“As I was out there, running in the neighborhood, I was kind of seeing my surroundings in a new way,” she explained. “I would think a lot, and I found that I was doing a lot of creative problem-solving while I was out running.” As early as her first month, she found that the exercise helped her work out solutions to issues she was facing in her picture books, such as a layout or colors that weren’t quite right.
Richmond is now taking a break from running, but her latest pieces document her experience of the New York City Marathon. “I didn’t want to do just one piece, because New York City is not just one thing,” she reflected. “We ran through five boroughs, [and] there’s so many different neighborhoods and textures that cultures and environments on the route, I almost felt like I wouldn’t be doing it justice to just do one piece.” Somewhere around mile 17, on First Avenue, she decided she’d divide her finish time in five and do one piece per borough.

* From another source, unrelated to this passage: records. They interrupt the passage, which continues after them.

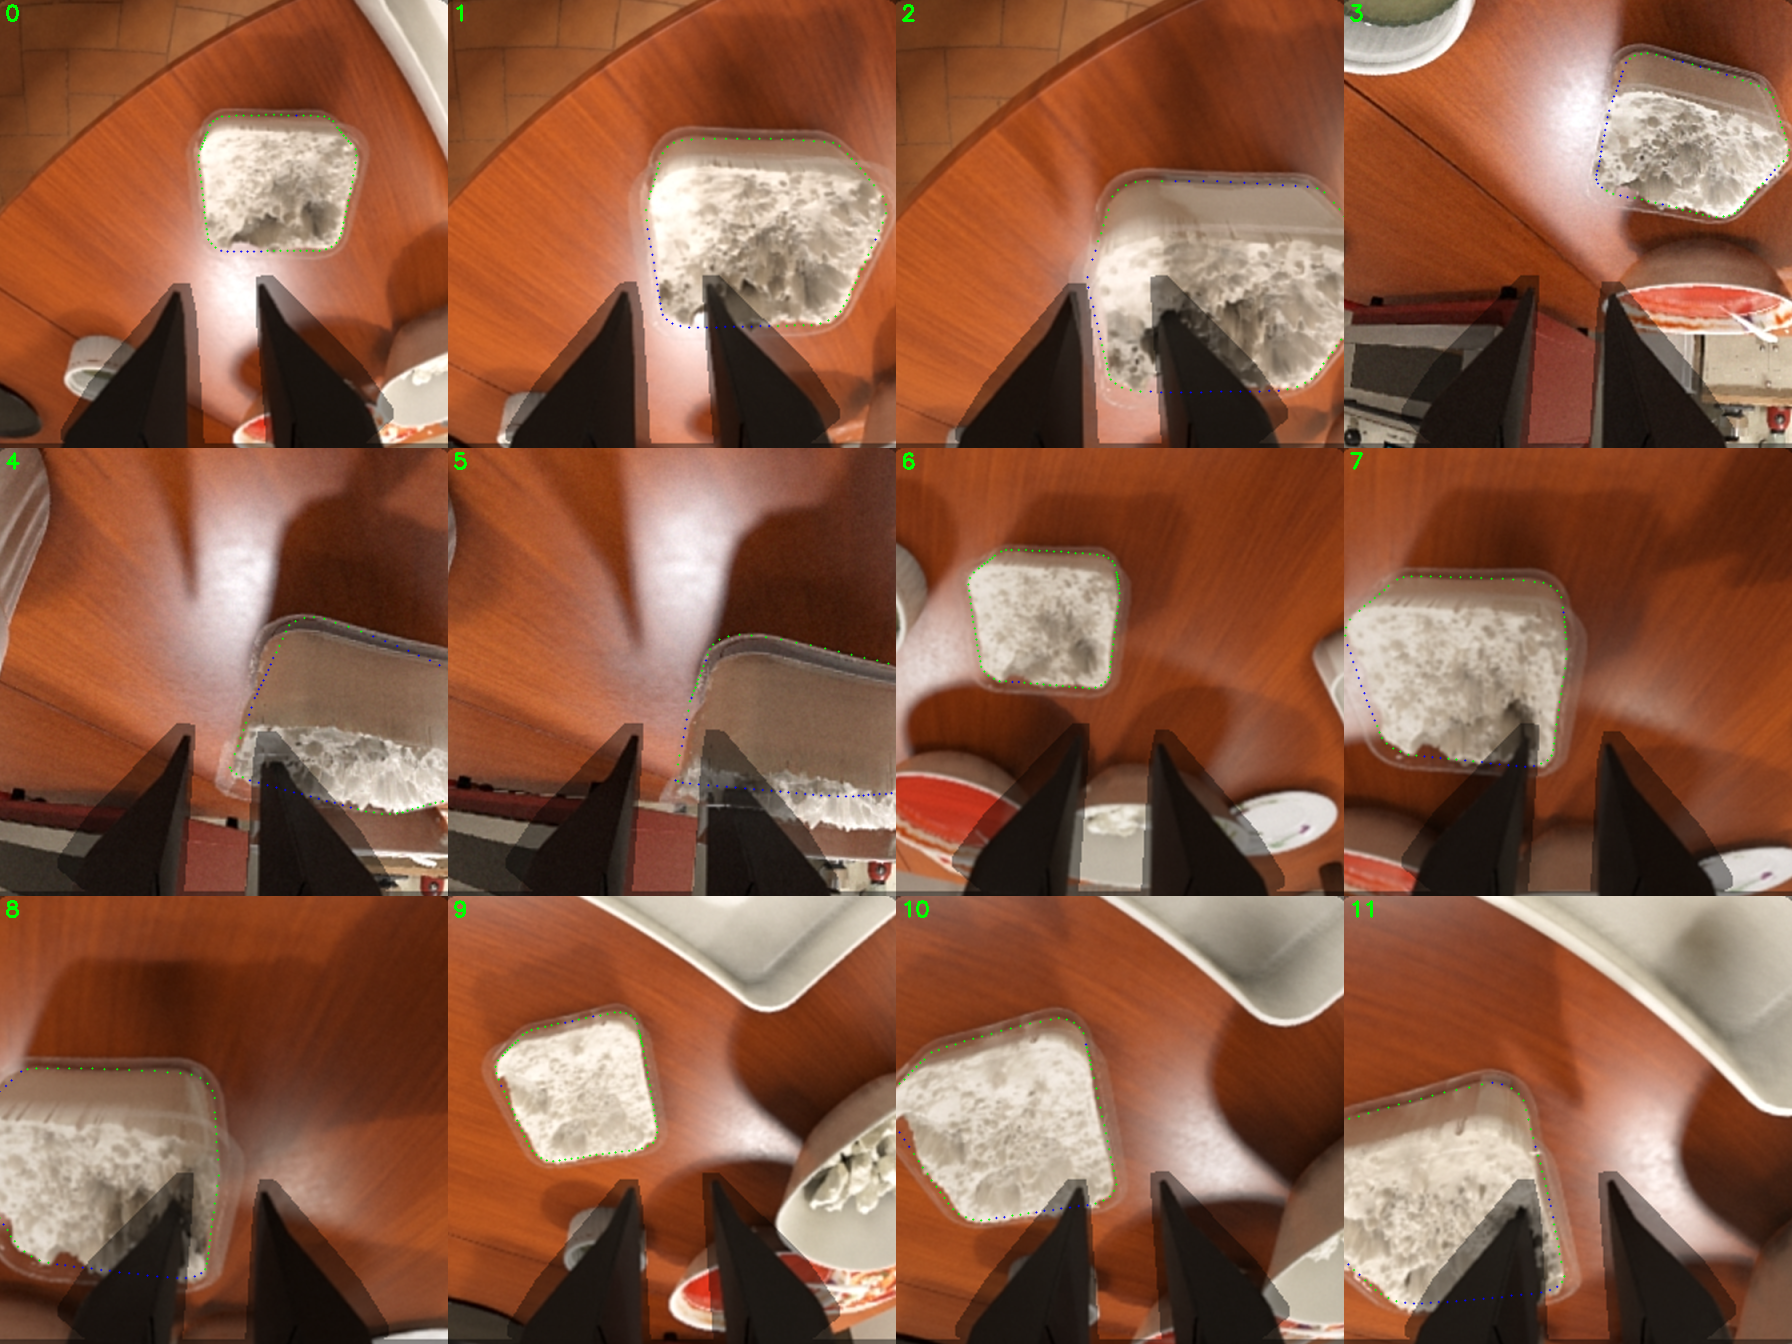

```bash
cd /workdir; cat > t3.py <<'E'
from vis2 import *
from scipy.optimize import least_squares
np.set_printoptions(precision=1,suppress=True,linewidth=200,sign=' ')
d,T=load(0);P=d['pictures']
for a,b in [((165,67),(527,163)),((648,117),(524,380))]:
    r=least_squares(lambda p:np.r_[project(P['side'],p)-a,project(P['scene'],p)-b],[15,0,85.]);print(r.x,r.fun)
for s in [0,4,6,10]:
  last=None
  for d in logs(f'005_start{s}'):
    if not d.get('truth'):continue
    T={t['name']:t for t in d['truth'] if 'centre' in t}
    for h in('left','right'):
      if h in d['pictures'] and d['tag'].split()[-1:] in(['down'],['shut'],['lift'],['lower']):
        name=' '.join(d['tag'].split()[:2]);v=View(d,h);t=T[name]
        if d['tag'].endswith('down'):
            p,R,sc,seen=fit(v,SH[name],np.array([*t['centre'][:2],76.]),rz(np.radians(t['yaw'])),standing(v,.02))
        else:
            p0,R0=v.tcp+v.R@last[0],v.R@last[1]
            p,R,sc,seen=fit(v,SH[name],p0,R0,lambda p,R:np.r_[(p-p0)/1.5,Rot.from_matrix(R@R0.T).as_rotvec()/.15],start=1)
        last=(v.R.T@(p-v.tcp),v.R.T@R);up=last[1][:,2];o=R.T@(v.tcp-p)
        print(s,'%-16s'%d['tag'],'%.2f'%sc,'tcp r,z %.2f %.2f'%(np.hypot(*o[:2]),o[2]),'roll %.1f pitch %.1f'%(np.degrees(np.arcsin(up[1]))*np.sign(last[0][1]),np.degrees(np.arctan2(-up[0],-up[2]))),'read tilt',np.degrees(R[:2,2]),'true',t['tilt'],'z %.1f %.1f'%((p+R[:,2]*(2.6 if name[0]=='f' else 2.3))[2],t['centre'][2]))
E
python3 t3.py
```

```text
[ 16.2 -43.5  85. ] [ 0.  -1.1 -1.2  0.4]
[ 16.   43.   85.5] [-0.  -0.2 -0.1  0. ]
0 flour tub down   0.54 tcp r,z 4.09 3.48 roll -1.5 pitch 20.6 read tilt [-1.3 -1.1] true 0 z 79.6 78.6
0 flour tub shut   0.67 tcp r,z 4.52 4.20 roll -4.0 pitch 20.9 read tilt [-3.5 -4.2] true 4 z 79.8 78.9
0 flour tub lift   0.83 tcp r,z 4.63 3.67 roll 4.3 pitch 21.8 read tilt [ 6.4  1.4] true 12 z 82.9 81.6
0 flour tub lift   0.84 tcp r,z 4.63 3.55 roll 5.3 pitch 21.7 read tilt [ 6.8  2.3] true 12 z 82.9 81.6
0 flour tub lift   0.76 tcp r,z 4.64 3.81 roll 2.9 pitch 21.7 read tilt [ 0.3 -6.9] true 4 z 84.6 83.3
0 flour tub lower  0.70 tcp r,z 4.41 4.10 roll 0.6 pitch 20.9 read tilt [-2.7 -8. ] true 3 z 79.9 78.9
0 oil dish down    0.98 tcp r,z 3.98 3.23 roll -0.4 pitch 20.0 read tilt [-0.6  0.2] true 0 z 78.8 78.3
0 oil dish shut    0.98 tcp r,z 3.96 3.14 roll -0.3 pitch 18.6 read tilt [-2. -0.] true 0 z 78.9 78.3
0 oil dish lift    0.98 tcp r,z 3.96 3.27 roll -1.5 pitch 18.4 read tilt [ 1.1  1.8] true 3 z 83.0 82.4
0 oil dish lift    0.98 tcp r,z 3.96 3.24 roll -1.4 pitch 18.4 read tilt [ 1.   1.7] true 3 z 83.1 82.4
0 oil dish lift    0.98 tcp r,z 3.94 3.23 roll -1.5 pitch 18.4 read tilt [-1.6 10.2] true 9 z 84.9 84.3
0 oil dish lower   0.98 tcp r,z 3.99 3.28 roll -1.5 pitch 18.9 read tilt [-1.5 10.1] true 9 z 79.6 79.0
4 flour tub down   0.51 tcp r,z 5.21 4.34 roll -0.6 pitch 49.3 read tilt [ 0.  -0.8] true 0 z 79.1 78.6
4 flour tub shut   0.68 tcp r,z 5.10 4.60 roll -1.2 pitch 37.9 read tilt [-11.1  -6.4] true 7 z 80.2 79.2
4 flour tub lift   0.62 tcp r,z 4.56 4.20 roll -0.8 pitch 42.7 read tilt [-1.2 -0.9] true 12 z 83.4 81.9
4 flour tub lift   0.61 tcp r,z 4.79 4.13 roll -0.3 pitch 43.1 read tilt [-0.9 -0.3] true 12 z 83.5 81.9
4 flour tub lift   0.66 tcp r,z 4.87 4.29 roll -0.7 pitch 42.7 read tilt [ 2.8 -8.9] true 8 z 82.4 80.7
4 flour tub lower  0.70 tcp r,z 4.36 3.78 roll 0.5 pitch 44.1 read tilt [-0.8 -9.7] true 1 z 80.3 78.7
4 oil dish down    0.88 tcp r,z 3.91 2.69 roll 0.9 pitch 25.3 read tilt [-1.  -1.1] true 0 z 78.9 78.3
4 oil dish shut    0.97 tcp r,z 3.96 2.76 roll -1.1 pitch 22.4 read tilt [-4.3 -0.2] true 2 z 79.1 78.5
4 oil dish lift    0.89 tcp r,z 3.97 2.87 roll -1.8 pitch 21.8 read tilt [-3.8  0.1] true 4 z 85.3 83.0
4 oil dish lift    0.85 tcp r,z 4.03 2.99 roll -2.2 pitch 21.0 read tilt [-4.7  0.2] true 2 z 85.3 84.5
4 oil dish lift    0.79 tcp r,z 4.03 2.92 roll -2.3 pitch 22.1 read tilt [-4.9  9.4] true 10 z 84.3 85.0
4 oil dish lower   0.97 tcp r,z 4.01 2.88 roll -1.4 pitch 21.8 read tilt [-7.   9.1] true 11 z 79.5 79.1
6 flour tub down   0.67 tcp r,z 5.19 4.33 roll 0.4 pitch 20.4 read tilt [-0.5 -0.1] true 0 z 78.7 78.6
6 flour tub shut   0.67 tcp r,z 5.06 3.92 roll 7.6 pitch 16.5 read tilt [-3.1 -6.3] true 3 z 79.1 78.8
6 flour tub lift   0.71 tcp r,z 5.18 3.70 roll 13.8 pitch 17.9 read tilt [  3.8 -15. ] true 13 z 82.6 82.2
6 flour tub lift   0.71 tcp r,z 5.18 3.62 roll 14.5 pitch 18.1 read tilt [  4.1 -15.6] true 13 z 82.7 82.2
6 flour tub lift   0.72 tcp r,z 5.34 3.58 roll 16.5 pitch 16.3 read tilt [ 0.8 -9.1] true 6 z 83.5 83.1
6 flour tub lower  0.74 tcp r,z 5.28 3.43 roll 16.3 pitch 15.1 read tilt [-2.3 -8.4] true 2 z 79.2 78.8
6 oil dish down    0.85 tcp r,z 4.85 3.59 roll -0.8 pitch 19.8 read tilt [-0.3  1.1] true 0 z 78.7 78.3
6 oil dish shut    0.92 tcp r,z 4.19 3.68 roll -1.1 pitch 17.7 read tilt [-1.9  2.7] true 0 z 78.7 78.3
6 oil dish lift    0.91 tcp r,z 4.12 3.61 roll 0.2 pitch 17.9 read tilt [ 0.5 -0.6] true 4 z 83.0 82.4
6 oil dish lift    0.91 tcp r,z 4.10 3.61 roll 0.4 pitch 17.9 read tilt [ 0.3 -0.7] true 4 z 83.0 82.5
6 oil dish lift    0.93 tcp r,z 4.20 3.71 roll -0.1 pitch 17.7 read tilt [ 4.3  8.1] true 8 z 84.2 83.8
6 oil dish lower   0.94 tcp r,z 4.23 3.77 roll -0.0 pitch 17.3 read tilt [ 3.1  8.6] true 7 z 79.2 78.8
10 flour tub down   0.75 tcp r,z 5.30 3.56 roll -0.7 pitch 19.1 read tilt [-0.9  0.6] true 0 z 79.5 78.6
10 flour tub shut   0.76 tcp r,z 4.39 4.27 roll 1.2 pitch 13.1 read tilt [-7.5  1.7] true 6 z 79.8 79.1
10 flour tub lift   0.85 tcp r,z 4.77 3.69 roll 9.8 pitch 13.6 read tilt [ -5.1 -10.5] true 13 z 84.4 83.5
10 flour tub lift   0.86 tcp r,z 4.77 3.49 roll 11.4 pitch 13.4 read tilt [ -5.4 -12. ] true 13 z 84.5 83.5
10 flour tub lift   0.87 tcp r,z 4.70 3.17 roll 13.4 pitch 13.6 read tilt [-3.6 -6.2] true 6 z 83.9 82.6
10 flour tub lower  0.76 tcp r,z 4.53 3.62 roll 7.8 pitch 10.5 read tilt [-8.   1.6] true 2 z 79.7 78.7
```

Richmond recalls the day fondly, asserting that she’ll do it again next year, and that she can’t imagine running a marathon anywhere else. The finished pieces show detailed views of the Verrazano, Pulaski, Queensboro, and Willis Avenue bridges, as well as First Avenue and 75th Street in Manhattan. “I always say I hope my love for New York, how I feel just such gratitude for being here, shines through in the pieces that I create,” she reflected.